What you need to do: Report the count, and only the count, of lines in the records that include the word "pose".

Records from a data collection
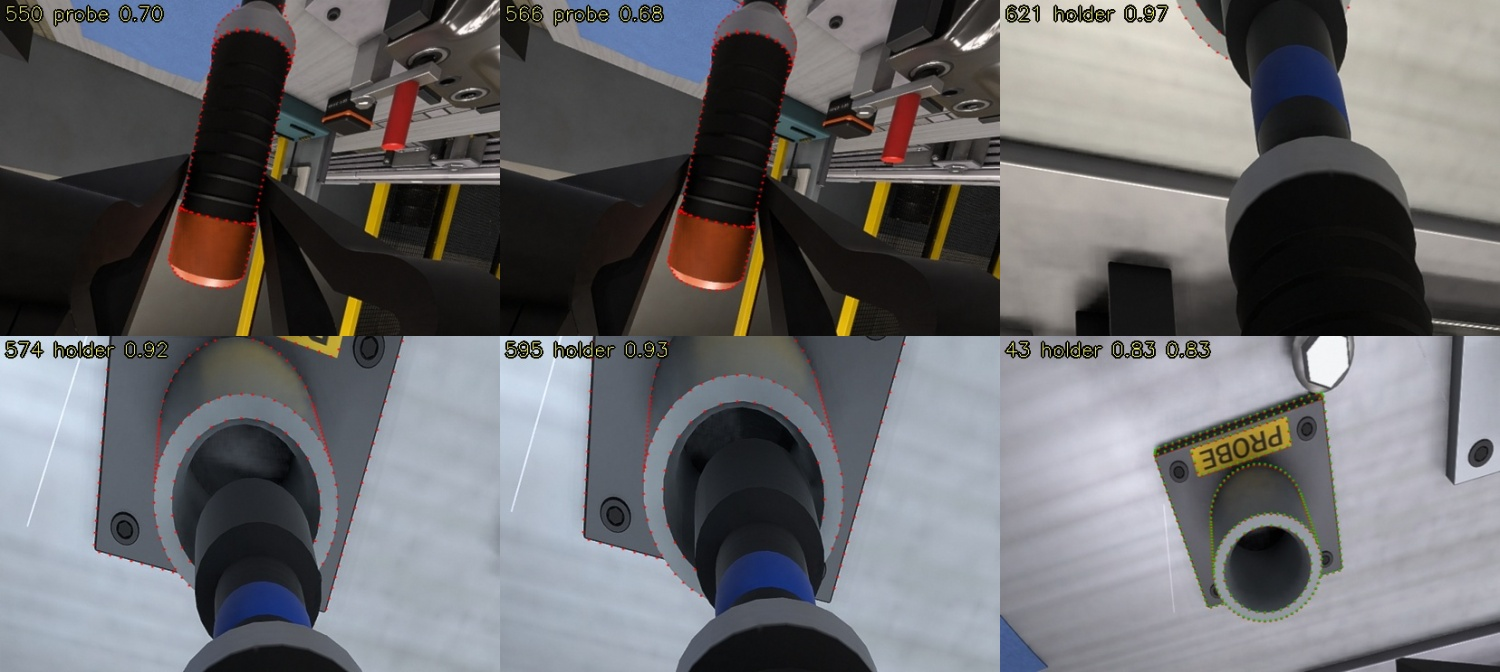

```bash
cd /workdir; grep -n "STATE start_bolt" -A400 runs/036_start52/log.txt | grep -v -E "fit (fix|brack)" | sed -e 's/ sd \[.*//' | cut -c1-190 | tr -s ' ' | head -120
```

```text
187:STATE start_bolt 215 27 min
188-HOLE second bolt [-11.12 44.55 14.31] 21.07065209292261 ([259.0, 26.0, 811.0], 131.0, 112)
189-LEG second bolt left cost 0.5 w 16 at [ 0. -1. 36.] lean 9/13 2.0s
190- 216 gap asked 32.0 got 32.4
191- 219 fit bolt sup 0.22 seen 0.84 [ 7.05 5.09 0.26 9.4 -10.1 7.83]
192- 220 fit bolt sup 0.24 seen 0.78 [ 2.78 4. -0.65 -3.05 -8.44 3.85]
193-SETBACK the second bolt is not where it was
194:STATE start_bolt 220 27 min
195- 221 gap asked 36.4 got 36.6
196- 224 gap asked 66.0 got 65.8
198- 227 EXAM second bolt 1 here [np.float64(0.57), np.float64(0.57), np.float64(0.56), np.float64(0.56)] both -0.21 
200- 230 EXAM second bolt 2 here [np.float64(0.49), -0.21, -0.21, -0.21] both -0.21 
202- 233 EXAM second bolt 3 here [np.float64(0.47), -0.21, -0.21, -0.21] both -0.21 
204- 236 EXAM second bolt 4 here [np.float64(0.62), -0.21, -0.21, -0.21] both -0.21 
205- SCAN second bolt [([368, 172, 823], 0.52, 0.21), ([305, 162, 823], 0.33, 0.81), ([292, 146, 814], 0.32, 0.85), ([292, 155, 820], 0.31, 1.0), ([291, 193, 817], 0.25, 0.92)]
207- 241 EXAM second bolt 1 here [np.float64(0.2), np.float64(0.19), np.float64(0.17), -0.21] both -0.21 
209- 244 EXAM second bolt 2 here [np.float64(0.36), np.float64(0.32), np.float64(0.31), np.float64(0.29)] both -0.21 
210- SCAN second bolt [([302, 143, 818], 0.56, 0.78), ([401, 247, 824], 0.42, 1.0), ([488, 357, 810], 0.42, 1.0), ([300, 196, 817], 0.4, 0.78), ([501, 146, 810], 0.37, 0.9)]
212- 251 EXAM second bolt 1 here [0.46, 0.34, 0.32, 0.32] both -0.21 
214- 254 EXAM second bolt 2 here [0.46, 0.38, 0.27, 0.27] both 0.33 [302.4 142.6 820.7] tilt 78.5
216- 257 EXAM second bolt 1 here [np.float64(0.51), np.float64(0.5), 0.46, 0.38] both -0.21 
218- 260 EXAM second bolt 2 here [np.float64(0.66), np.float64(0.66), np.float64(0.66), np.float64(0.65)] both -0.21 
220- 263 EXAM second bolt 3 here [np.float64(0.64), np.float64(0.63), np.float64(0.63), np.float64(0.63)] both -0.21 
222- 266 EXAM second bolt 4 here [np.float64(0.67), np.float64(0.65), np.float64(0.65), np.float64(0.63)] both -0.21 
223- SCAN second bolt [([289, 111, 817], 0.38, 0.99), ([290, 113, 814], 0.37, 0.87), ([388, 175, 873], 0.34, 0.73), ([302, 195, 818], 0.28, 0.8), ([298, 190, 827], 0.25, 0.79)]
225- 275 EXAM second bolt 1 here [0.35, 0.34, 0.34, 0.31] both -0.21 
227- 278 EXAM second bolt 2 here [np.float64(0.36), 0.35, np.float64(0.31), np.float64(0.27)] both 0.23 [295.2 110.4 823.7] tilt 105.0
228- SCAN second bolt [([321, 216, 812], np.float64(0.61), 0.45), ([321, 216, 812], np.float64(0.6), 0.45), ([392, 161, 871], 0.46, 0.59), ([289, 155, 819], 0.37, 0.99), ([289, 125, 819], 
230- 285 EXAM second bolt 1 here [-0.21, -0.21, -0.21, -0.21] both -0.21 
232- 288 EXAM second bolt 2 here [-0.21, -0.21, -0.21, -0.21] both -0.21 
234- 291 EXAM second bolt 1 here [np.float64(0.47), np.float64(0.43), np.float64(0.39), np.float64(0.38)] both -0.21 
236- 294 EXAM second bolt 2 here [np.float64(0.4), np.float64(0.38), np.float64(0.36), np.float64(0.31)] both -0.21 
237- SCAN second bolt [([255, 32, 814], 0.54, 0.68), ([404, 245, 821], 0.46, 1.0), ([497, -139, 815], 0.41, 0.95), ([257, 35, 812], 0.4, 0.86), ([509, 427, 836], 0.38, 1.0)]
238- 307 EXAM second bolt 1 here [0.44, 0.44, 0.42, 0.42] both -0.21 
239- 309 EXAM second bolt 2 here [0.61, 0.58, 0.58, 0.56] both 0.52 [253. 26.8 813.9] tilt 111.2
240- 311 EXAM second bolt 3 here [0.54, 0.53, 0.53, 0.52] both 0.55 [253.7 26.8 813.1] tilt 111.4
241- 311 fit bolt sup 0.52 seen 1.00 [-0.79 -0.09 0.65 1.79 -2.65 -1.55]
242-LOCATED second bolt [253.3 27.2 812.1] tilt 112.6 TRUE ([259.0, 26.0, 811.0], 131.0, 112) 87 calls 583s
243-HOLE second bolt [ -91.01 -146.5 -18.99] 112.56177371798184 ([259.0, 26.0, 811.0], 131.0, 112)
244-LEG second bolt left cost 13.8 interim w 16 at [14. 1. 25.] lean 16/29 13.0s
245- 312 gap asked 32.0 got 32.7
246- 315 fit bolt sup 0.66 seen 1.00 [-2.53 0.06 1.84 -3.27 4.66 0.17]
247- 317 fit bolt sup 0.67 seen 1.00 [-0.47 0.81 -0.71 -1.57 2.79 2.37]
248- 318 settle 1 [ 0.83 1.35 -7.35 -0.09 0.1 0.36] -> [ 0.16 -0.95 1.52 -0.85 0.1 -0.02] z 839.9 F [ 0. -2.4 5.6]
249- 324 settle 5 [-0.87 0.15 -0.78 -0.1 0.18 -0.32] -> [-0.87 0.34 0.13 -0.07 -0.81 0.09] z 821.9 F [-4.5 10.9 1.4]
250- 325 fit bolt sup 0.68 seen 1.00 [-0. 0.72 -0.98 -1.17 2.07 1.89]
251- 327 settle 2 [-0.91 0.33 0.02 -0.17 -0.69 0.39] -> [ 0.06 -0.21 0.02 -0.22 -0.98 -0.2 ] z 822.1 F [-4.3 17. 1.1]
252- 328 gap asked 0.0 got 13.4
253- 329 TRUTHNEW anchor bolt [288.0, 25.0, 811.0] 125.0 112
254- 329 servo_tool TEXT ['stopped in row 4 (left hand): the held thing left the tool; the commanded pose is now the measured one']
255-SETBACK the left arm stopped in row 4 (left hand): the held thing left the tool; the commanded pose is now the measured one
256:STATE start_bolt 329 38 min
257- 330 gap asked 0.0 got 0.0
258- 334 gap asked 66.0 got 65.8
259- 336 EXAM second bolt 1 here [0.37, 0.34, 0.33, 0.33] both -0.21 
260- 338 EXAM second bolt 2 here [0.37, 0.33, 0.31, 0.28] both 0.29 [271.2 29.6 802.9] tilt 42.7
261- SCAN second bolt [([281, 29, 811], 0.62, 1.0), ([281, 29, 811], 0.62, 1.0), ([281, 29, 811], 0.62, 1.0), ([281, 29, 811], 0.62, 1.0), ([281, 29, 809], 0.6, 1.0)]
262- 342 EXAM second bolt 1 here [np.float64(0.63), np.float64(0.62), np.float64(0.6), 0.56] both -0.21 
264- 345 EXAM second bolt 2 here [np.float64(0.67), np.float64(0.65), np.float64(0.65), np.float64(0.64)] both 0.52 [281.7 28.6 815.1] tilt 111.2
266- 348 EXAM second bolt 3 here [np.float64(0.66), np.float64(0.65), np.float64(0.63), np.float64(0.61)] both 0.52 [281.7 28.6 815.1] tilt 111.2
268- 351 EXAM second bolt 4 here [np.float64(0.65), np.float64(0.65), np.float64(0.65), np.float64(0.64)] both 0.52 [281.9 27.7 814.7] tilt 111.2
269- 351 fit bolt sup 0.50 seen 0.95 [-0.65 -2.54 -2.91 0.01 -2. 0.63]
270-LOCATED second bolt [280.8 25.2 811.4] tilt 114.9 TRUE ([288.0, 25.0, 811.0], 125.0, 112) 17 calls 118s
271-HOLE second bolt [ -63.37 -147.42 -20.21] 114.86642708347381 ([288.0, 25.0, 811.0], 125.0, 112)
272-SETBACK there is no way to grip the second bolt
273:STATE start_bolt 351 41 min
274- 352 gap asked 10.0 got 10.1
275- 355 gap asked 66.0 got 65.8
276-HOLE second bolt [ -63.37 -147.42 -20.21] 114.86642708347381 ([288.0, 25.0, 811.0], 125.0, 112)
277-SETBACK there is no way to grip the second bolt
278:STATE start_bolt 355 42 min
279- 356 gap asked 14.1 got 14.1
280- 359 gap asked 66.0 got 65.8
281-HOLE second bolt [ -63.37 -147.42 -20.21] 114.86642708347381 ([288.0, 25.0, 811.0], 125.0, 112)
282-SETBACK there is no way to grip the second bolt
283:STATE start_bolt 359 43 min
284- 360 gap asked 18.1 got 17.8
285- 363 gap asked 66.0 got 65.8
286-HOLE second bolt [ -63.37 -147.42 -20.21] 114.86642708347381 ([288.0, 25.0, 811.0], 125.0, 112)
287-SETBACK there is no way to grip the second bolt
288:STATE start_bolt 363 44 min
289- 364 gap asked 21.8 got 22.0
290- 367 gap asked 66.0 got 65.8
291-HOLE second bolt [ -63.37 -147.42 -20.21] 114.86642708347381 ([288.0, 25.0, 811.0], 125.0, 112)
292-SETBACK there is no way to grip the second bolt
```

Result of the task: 2